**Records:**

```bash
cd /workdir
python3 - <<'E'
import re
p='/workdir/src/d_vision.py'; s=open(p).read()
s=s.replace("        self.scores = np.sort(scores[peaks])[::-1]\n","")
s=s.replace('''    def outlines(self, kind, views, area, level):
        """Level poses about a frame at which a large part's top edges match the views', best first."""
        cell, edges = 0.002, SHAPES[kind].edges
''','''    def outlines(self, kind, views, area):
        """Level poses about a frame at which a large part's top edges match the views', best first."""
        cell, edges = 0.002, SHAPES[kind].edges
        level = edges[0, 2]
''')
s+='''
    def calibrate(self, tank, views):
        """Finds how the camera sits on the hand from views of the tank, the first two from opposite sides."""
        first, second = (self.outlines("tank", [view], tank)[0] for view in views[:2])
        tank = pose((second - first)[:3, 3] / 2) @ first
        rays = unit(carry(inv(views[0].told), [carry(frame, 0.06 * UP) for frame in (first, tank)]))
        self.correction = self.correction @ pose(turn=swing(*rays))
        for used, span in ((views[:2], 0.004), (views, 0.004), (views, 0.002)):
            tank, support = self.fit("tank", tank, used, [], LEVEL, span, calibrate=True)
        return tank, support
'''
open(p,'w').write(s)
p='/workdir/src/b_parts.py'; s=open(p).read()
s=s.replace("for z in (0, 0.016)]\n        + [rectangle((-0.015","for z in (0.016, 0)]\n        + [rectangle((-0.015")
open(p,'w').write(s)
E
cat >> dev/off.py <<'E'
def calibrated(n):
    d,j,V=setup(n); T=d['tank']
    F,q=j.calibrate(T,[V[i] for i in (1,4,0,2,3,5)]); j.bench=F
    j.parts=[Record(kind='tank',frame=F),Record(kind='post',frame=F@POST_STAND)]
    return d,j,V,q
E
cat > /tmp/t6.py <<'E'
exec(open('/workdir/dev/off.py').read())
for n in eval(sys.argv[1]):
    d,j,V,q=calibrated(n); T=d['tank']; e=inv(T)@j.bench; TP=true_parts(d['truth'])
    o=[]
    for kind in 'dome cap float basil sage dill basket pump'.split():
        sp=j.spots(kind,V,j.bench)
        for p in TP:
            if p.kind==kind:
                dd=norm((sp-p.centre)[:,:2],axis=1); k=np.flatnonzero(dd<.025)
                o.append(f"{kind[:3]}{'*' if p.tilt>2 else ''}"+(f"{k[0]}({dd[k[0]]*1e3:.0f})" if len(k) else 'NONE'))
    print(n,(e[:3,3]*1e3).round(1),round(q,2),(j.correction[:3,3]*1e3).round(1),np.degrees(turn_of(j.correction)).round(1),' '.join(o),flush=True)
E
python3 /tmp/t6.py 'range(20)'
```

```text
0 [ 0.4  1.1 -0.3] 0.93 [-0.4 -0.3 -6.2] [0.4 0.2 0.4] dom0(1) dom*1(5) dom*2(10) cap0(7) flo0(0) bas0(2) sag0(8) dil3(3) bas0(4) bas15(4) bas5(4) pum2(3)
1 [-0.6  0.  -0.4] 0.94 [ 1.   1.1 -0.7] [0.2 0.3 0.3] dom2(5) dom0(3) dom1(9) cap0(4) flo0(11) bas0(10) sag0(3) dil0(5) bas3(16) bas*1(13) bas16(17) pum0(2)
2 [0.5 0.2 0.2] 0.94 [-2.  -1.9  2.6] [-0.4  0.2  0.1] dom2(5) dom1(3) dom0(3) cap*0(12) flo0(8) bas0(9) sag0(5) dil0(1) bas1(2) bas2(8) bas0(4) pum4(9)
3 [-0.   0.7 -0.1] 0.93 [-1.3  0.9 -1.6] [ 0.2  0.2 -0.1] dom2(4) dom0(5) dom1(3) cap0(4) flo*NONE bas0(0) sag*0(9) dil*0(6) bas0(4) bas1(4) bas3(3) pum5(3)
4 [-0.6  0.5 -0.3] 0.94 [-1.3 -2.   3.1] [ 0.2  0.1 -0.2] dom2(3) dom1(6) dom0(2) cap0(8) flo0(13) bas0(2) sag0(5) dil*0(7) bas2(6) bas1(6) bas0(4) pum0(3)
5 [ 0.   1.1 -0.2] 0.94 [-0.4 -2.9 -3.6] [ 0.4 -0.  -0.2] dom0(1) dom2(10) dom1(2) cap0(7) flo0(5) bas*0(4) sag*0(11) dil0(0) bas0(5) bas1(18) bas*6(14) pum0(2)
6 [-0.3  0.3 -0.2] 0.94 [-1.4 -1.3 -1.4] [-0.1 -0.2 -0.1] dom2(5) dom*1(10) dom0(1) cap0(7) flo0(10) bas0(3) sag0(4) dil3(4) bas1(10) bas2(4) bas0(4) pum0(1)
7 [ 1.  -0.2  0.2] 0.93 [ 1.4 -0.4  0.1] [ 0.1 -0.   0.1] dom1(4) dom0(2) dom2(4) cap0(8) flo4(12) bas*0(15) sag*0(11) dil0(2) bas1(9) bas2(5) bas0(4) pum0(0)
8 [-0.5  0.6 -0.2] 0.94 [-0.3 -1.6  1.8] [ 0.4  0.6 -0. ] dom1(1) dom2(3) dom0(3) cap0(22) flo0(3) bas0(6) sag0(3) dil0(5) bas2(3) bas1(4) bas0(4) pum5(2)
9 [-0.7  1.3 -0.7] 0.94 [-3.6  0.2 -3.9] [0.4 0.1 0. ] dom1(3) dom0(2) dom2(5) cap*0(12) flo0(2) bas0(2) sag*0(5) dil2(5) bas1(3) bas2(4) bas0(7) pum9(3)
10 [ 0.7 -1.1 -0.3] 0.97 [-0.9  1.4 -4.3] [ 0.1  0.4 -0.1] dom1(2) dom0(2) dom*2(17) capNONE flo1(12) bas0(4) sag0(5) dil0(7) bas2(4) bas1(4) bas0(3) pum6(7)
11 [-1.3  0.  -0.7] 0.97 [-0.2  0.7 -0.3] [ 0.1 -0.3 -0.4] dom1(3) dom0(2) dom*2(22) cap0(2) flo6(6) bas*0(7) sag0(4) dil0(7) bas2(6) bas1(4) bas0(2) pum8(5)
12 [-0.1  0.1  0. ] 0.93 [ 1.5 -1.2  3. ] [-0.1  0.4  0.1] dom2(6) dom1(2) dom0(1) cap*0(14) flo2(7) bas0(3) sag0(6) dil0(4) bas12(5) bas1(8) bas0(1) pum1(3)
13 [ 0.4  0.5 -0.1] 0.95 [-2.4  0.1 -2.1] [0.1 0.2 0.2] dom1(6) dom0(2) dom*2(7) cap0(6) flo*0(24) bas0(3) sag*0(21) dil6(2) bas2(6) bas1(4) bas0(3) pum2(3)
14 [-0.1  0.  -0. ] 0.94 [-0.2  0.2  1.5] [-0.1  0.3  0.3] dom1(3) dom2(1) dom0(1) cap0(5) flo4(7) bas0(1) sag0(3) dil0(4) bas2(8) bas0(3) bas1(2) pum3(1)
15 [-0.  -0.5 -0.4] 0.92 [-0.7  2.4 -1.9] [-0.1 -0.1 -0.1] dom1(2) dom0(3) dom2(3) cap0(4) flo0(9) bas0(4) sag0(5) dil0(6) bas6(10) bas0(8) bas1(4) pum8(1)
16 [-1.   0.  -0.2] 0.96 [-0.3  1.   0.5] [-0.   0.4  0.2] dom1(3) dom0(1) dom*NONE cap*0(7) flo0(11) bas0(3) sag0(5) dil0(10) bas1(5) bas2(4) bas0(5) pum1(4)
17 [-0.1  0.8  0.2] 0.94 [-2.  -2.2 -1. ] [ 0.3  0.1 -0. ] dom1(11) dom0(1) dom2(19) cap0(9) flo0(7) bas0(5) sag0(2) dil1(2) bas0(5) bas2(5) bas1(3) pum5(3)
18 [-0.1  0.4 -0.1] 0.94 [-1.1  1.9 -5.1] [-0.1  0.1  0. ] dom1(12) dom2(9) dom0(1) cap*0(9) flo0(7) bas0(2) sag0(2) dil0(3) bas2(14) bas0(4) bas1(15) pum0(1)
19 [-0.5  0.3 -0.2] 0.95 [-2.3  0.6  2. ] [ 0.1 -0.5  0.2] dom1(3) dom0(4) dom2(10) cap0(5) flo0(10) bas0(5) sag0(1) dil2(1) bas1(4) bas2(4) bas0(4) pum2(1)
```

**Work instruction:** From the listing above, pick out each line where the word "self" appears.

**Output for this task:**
s=s.replace("        self.scores = np.sort(scores[peaks])[::-1]\n","")
s=s.replace('''    def outlines(self, kind, views, area, level):
''','''    def outlines(self, kind, views, area):
    def calibrate(self, tank, views):
        first, second = (self.outlines("tank", [view], tank)[0] for view in views[:2])
        self.correction = self.correction @ pose(turn=swing(*rays))
            tank, support = self.fit("tank", tank, used, [], LEVEL, span, calibrate=True)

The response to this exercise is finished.